Alors, j’ai réalisé mon plan. J’ai réussi. Pas à Montréal, mais dans une ville avec une université, des transports en commun, une équipe de hockey junior, des sans-abri, des films qui sortent en même temps qu’ailleurs, des boutiques qui vendent les vêtements annoncés dans Elle Québec, des restaurants dont les chefs tatoués cuisinent des röstis à la télé. Une vraie ville.

Je revenais à Rivière-du-Loup à intervalles réguliers, pour donner signe de vie, pour que papa ne me trouve pas trop changée. Mes allers-retours se sont lentement espacés. J’avais de moins en moins d’amies avec qui aller me sentir vieille au Kojak. Mes BFF du secondaire étaient toutes parties, comme moi, en se barbouillant un gros « jamais » en fluo dans le front, dressant un doigt d’honneur aux démographes qui sonnent l’alarme de l’exode.

 

Puis, un de ces beaux soirs d’été sur la terrasse de la Petite Gare, un de ces samedis où je ne me sentais pas trop matante, une rafale a soufflé.

 

Le train n’a pas sifflé avant de me happer.
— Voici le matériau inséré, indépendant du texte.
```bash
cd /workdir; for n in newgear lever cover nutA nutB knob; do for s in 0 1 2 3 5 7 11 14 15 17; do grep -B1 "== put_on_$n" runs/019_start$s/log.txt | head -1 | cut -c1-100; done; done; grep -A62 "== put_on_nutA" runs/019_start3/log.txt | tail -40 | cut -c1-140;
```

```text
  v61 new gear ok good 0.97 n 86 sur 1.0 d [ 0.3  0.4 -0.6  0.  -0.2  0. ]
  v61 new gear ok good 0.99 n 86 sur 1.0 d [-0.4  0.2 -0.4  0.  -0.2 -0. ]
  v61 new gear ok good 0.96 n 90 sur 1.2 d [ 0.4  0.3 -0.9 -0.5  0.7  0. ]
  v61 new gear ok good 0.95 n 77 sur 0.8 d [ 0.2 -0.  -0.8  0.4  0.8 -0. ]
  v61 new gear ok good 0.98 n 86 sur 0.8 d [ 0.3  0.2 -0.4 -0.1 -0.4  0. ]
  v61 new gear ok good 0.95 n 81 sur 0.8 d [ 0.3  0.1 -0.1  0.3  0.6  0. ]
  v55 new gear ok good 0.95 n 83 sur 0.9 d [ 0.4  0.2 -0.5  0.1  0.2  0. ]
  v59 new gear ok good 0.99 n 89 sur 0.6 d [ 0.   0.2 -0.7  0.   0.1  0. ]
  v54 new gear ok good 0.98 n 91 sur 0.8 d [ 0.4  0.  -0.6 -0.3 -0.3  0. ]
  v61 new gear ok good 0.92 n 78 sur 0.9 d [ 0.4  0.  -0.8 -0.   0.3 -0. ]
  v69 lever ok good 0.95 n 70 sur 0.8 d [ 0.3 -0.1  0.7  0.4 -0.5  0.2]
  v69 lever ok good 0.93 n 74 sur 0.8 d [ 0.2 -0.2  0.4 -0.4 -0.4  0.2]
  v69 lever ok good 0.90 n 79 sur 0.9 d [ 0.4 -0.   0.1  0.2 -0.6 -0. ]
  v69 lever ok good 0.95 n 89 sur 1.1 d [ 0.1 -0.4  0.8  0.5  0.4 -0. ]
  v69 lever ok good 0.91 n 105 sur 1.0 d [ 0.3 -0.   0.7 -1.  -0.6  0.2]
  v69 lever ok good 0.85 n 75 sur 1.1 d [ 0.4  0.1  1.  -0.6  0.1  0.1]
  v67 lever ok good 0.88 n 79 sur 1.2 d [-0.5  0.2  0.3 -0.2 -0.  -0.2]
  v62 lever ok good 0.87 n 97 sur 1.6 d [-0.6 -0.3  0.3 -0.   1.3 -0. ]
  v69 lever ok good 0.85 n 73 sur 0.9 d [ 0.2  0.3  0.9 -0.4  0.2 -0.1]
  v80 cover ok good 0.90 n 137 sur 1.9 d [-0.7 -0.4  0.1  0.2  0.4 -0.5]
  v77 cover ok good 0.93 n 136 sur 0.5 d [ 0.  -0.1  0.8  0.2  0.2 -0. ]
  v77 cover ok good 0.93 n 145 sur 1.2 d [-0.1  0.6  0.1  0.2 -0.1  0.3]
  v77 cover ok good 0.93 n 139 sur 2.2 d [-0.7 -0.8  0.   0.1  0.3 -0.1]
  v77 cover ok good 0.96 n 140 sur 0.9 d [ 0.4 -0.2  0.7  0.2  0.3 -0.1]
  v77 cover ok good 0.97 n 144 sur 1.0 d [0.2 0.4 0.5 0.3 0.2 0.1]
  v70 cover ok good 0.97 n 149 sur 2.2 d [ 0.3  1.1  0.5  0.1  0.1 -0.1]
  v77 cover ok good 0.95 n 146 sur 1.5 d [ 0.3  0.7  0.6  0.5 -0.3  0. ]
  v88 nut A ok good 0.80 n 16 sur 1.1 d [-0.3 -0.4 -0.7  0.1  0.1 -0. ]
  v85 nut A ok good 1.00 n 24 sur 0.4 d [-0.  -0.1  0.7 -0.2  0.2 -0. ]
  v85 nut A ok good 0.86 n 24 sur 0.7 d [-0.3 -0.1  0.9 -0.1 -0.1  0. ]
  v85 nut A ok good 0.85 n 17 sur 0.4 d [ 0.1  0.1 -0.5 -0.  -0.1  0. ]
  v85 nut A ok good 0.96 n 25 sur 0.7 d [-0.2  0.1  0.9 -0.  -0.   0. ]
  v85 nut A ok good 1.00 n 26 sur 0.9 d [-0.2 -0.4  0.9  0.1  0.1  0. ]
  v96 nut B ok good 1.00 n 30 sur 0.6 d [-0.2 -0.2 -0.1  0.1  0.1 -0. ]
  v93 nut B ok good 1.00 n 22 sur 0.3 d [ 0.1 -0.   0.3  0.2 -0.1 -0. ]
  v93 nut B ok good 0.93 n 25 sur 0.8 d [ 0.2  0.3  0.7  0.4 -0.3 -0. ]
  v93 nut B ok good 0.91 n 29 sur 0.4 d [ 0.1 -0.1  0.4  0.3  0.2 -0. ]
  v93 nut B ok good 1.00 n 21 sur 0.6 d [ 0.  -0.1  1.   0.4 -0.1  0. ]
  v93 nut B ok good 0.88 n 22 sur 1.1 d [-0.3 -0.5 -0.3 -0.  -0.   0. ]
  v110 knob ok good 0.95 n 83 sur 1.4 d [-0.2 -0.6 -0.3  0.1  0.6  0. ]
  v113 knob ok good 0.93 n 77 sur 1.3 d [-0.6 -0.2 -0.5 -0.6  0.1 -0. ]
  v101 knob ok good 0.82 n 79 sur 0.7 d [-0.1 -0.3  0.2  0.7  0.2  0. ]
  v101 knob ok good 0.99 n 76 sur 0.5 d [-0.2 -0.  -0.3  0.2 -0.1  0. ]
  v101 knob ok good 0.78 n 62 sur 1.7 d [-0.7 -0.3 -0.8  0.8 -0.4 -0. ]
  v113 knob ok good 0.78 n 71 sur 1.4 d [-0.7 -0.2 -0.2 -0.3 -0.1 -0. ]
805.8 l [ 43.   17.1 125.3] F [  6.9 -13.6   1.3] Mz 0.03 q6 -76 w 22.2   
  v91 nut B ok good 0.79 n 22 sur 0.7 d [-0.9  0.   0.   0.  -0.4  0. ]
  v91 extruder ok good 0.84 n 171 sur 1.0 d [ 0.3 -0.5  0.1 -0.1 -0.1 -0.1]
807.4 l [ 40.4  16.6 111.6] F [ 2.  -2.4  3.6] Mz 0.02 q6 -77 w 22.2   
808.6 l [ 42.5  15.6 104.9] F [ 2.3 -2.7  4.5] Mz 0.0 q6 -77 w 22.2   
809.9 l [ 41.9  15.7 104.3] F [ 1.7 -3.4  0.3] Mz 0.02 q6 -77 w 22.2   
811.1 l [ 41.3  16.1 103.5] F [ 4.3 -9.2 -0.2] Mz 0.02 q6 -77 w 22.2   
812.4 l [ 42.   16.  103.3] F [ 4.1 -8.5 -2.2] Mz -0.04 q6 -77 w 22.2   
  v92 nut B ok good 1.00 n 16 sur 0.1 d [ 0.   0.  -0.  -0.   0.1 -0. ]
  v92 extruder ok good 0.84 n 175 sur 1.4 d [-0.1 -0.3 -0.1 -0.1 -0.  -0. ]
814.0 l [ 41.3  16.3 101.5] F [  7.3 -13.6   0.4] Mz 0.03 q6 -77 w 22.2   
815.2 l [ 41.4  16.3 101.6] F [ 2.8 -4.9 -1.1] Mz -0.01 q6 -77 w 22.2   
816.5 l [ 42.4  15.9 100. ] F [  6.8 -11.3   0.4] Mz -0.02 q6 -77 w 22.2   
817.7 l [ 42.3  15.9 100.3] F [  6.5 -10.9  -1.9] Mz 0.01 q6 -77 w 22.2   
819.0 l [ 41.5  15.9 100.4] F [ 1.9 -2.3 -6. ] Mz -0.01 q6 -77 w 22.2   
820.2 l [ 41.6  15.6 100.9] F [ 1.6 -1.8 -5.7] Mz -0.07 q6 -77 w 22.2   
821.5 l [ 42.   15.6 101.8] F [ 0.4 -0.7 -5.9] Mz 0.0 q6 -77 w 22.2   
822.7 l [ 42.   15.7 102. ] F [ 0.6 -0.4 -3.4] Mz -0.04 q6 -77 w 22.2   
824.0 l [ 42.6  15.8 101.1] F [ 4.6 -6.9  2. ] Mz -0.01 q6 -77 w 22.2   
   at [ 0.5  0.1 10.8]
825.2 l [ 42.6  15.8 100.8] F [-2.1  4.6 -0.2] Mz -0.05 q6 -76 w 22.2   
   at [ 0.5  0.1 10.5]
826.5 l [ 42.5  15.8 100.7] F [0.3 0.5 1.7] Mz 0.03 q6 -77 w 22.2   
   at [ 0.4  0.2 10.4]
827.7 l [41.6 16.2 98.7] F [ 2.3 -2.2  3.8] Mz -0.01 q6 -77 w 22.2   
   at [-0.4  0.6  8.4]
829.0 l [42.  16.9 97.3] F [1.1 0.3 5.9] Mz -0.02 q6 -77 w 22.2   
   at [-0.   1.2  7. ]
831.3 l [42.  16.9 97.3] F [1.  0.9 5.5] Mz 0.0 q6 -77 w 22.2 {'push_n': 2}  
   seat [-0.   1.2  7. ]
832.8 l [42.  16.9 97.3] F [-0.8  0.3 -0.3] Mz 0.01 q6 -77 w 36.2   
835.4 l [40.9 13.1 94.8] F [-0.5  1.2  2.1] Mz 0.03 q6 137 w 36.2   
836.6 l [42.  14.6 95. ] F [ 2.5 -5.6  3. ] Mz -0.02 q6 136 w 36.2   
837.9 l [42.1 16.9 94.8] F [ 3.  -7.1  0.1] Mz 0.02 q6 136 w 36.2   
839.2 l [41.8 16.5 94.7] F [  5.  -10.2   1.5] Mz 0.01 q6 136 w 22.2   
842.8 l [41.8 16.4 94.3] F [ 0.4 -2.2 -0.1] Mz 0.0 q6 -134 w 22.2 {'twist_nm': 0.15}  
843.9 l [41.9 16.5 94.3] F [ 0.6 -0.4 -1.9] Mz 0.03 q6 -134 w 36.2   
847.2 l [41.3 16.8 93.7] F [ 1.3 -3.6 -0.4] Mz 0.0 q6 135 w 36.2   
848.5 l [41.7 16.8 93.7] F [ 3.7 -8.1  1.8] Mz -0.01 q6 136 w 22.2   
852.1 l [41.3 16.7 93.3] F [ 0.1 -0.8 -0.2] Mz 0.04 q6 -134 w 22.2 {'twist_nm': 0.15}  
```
Mon kick de première secondaire sifflait une bière. Mon troisième gin tonique lui a souri. Une demande d’amitié Facebook a suivi. Et le reste tient de la magie.

Sans chercher à voir plus loin que le lendemain, j’ai donc commencé à rapprocher mes escapades sur la 20. J’avais beau avoir des ailes et ma Yaris, un aileron, nous avions toutes les deux la langue à terre. Beau temps, mauvais temps, nous avalions 800 km deux fois par mois.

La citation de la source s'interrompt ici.